Auf dem Weg in die Eskalation
2. April 2012Wer immer seine Hoffnung auf den Sechs-Punkte-Plan des UN-Sonderbeauftragten für Syrien, Kofi Annan, gesetzt hatte, sieht sich enttäuscht. Syrien versinkt immer mehr in einem Bürgerkrieg, dessen Eindämmung von Woche zu Woche schwieriger wird. Eine politische Lösung wird von zwei Seiten torpediert. Da ist zunächst einmal der Verursacher der Gewalt und Hauptverantwortliche für das Leiden in einem Land, dessen Menschen seit nunmehr einem Jahr zu Tausenden aufbegehren: Syriens Diktator Baschar al-Assad lässt skrupellos auf Menschen schießen, die ursprünglich nur Bürgerrechte einforderten. Seine Schergen drangsalieren politisch Andersdenkende in den Folterkellern des Regimes. Sie schrecken selbst vor der Tötung von Kindern und Jugendlichen nicht zurück.
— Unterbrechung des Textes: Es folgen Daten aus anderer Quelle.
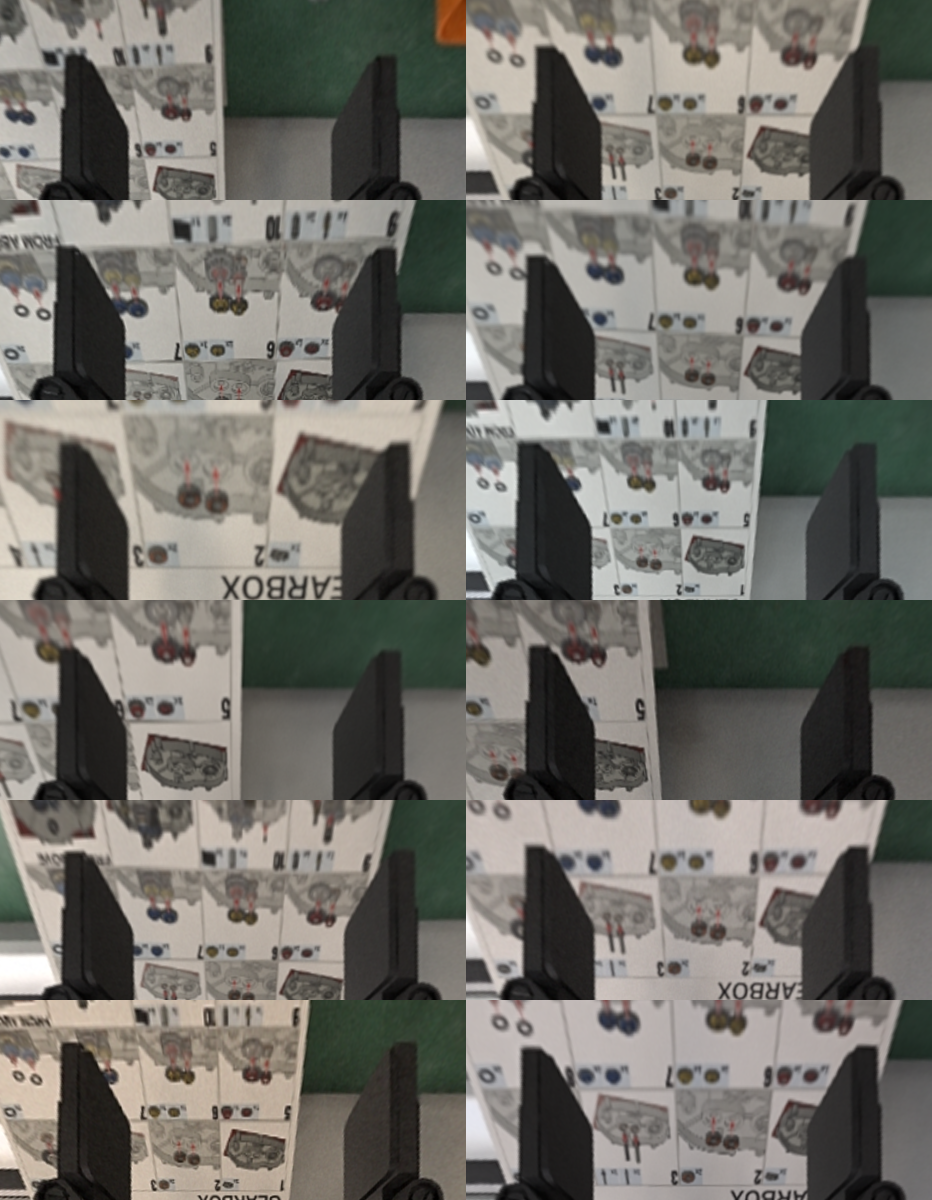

Auf der anderen Seite steht eine Opposition, die den Glauben an die Reformbereitschaft des Regimes längst verloren hat. Auch sie verfügt über Waffen, die zum Teil von Deserteuren aus Beständen des Regime geplündert wurden, zuletzt aber auch vermehrt von außen ins Land geliefert werden. Die Deserteure der Freien Syrischen Armee erhalten immer neuen Zulauf und werden inzwischen ganz offen von den Golfstaaten und Saudi-Arabien finanziert.
Eskalation von zwei Seiten
Diese Länder heizen den Konflikt aus hegemonialpolitischen Gründen immer weiter an, weil ihnen das säkulare Regime Assads mit seinen Verbindungen in den Libanon und Iran ein Dorn im Auge ist. Mit der Förderung von Demokratie und Menschenrechten haben diese Länder nichts im Sinn. Ihre Finanzierung des bewaffneten Widerstands dient rein geopolitischen Machtinteressen.
Zwischen diesen beiden gewaltbereiten Polen droht eine politische Lösung für Syrien zu scheitern. Da nutzen auch die Rufe nach immer härteren Sanktionen nichts, so wie sie auf der Syrien-Konferenz in Istanbul jetzt wieder laut geworden sind. Sanktionen hätten nur langfristig eine Chance, ihre Wirkung zu entfalten und das Regime in die Knie zu zwingen. Das todbringende Karussell der Gewalt dreht sich in Syrien aber inzwischen so schnell, dass eine ganze Region in einen Stellvertreterkrieg hineingezogen werden könnte.
Assads Doppelstrategie
Assad hat Annans Friedensplan schon der Lächerlichkeit preisgegeben. Seine Worte und Taten widersprechen einander. Verbal setzt er auf Zeitgewinn, militärisch treibt er seine Offensive gnadenlos voran. Nichts deutet daraufhin, dass er bereit sein könnte, von der Macht abzulassen.
Selbst die schrittweise Kurskorrektur Russlands, das nun nicht mehr bedingungslos seine schützende Hand über Assad hält, hat daran nichts ändern können. Dazu war sie nicht konsequent genug. Solange Assad weiß, dass Russland einer humanitären Intervention der internationalen Staatengemeinschaft mit seinem Veto im Weltsicherheitsrat im Wege steht, kann auch er bedenkenlos weiter an der Gewaltschraube drehen. Die Lage ist ernster denn je, denn auch die Aufrüstung der Opposition hat inzwischen eine Dimension angenommen, die ein Blutvergießen in Syrien auf lange Zeit sehr wahrscheinlich macht.
Spaltung Syriens denkbar
Möglicherweise wird es in Syrien auf eine Spaltung des Landes hinauslaufen. In den zurückeroberten Rebellenhochburgen soll Assad bereits Sunniten aus ihren traditionellen Wohngebieten vertrieben und stattdessen Alawiten angesiedelt haben. Auch Assad gehört dieser syrischen Minderheit an. Sie soll seinen Machterhalt sichern helfen. Notfalls in einem syrischen Teilstaat. Aus einer politisch begründeten Rebellion droht ein Konfessionskrieg zu werden. Daran kann insbesondere Europa nicht gelegen sein. Die diplomatische Initiative Kofi Annans ist deswegen noch immer alternativlos. Sie muss auf internationaler Ebene alle erdenkliche Unterstützung erhalten.
Immer neue Millionen und Waffen für die Aufständischen sind dagegen keine Lösung - sie heizen den Konflikt nur weiter an. Die internationale Staatengemeinschaft muss ihre Syrienstrategie dringend aufeinander abstimmen - sonst wird ein Zerfall des Landes auf Dauer nicht zu verhindern sein.